- Bluebell Everrose (right), Argent Gray (left), and Argent as Lady Ethel (middle).

レディー・ヴィクトリアン (Redī Vikutorian)
- Genre: Historical romance
- Written by: Naoko Moto
- Published by: Akita Shoten
- Imprint: Princess Comics
- Magazine: Princess
- Original run: 1998 – January 6, 2007
- Volumes: 20

= Lady Victorian =

Japanese manga series by Naoko Moto

Lady Victorian (レディー・ヴィクトリアン, Redī Vikutorian) is a Japanese manga series written and illustrated by Naoko Moto. It was serialized in Princess magazine from 1998 to January 2007 and published as 20 tankōbon volumes by Akita Shoten. Set during the Victorian era, the story follows the adventures of Bluebell Lily Everrose, nicknamed Bell, a young girl who travels to London to find a job as a governess.

==Synopsis==
When Bell comes to London, she hopes for a bright future.
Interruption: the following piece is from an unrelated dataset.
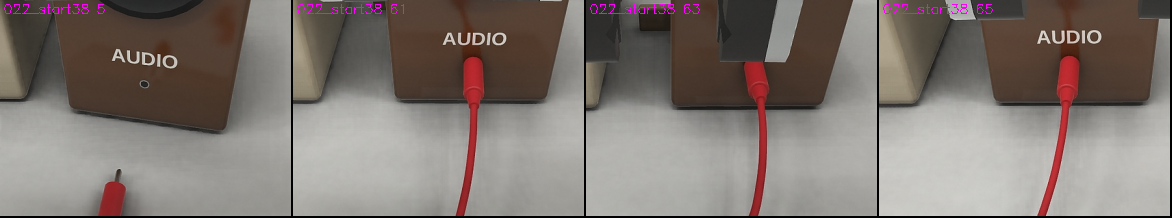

But fate plays a trick on her. While she is working for an unpleasant family, a dead body is found in her bag and she is arrested. Fortunately, she is rescued by the kind Mr. Noel Scott and Lady Ethel, whom she discovers later to be a man. After the incident, she comes across numerous events, which are either hilarious, dramatic, or romantic.

==Characters==
- Bluebell Lily Everrose (ブルーベル・リリー・エヴァローズ)
 Also known as Bell, she is from a rural area of England. Her father was a missionary. After he died, she travels to London to seek a job as a governess. She is lively, optimistic, and romantic.
- Lady Ethel Constantia (レディー・エセル・コンスタンシア) / Argent Gray (アージェント・グレイ)
 When a marquis's daughter was about to die, the marquis thought of her wife who would be heartbroken and died if she knew this. He tried not to let her know this. He found an orphan boy Argent in East End, trained the young boy as a lady and replaced their daughter with him. With grace and beauty, Argent becomes the society's top lady. But he has another facet. Every now and then, he dresses as a man and goes by the name Argent Gray, which is also his pen name as a novelist for Noel's magazine. When he is in this mode, he acts as an uncouth man who grew up in a slum. That does not hide his exceptional beauty, however, since he has long, noticeable silver hair and a pretty face.
- Noel Scott (ノエル・スコット)
 He runs a publishing house and a magazine for ladies. He tried to propose to Bell but he got rejected.
- Lord Martin (マーティン卿)
 Heir of the marquis. Lady Ethel's elder brother. After three years of studying outside of the country, Lord Martin came back to London. He first encountered Bell while she and her student went on a walk. Bell accidentally stomped on him.
- Marquis of Leicesterberry (レスターベリー侯爵)
 Father of Lady Ethel and Lord Martin. He found Argent and made him Lady Ethel. But he is also thinking how the situation concludes. He supports that Argent grows his talent as a novelist.
- Silverthief (シルヴァーシーフ)
 Mysterious person. He tries to thieve silver accessories or silver related things, thus tries to kidnap Lady Ethel because Ethel is called "Silver Lady". He is a member of some royal family, therefore a certain nobleman calls him "Your Highness".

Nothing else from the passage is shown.